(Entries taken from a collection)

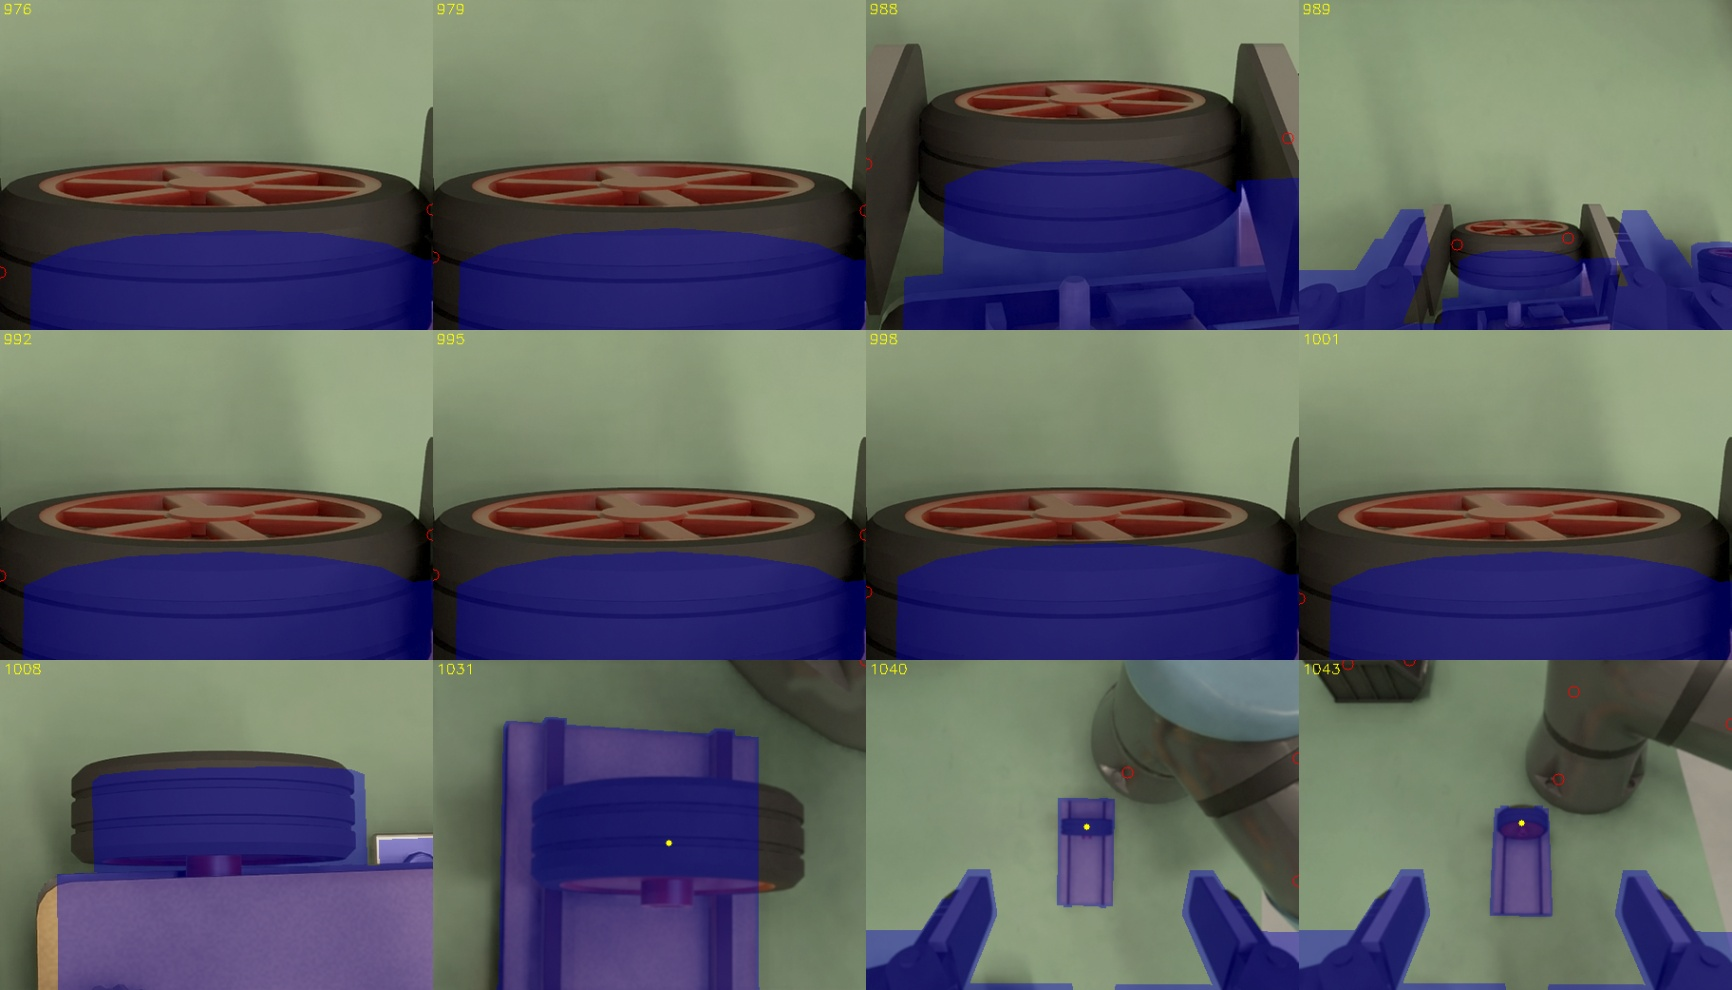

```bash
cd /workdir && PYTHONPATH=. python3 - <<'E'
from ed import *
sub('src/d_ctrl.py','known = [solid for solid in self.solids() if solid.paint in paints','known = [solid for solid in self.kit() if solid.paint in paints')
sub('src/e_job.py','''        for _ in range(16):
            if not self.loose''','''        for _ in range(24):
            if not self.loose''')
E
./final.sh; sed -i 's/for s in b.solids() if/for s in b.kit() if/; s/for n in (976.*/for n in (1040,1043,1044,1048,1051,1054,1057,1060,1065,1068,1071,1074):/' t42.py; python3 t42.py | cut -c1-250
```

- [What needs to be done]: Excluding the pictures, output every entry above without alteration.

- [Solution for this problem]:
```bash
cd /workdir && PYTHONPATH=. python3 - <<'E'
from ed import *
sub('src/d_ctrl.py','known = [solid for solid in self.solids() if solid.paint in paints','known = [solid for solid in self.kit() if solid.paint in paints')
sub('src/e_job.py','''        for _ in range(16):
            if not self.loose''','''        for _ in range(24):
            if not self.loose''')
E
./final.sh; sed -i 's/for s in b.solids() if/for s in b.kit() if/; s/for n in (976.*/for n in (1040,1043,1044,1048,1051,1054,1057,1060,1065,1068,1071,1074):/' t42.py; python3 t42.py | cut -c1-250
```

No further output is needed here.